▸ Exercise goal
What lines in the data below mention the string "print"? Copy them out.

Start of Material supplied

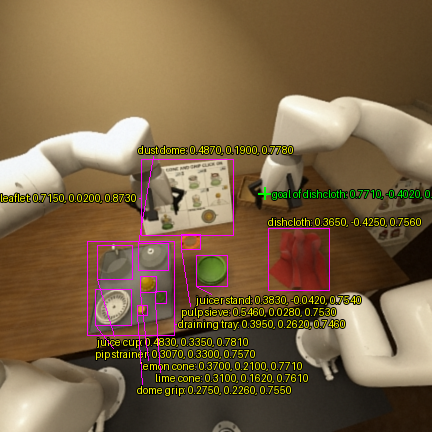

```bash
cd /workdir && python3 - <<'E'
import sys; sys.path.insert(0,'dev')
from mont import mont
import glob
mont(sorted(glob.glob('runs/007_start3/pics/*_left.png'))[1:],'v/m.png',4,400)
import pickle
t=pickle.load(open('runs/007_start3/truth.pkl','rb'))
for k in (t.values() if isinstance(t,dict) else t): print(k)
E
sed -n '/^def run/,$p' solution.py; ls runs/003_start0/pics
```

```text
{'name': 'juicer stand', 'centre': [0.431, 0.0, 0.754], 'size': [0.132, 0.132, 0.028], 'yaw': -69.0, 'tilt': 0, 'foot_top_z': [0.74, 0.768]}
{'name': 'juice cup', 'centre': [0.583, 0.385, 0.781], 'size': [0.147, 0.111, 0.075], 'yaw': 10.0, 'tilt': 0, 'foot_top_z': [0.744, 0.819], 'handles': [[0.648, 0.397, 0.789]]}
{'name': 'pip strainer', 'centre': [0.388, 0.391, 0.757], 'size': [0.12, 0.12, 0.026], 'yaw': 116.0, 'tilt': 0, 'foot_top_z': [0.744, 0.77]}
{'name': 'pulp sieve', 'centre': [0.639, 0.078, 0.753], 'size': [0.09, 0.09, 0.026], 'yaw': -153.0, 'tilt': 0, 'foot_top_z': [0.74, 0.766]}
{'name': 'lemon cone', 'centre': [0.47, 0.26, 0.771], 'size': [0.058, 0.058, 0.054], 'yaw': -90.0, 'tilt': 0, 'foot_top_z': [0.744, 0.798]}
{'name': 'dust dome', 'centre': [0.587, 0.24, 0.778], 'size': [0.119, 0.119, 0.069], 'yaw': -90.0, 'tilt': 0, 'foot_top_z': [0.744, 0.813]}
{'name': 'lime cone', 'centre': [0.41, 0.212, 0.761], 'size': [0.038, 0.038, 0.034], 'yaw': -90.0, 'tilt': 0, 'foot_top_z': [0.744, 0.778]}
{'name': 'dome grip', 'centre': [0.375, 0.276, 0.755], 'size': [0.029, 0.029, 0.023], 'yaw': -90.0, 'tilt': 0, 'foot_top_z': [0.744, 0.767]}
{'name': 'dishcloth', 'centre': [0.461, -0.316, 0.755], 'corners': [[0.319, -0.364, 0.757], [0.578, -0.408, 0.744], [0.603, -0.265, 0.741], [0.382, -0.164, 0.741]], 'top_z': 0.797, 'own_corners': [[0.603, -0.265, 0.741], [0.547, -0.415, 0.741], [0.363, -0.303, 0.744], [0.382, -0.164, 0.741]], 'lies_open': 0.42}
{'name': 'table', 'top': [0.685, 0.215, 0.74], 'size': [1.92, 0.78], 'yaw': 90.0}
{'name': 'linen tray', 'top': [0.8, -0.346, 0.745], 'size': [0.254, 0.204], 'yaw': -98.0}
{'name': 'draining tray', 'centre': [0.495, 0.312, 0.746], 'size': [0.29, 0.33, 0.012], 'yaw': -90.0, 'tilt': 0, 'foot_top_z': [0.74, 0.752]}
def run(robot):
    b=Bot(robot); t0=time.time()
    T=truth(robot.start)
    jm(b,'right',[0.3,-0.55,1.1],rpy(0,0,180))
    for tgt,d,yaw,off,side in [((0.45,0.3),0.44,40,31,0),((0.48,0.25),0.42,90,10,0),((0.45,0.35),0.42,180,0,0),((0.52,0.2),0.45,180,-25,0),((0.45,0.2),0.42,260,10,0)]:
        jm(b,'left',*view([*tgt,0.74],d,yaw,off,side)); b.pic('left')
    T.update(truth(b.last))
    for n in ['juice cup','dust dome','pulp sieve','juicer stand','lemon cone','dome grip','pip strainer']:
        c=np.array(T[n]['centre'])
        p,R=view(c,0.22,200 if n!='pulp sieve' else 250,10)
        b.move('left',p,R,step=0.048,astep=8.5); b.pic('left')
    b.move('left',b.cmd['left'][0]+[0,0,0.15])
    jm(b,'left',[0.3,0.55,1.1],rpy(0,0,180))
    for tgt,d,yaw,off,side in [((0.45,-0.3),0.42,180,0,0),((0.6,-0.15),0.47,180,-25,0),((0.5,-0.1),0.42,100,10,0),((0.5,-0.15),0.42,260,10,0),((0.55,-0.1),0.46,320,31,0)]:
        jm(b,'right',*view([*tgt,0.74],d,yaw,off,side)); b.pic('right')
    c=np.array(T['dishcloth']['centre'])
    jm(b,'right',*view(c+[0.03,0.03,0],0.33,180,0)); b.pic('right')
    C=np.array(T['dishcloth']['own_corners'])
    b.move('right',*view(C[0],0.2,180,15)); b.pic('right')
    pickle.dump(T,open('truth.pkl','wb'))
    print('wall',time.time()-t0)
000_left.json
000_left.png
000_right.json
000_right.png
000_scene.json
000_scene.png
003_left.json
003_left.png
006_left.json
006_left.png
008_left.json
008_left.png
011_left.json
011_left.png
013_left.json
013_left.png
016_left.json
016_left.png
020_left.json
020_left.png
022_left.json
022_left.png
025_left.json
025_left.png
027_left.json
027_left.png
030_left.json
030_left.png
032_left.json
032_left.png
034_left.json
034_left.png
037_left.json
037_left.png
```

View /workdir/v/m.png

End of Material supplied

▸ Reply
for k in (t.values() if isinstance(t,dict) else t): print(k)
    print('wall',time.time()-t0)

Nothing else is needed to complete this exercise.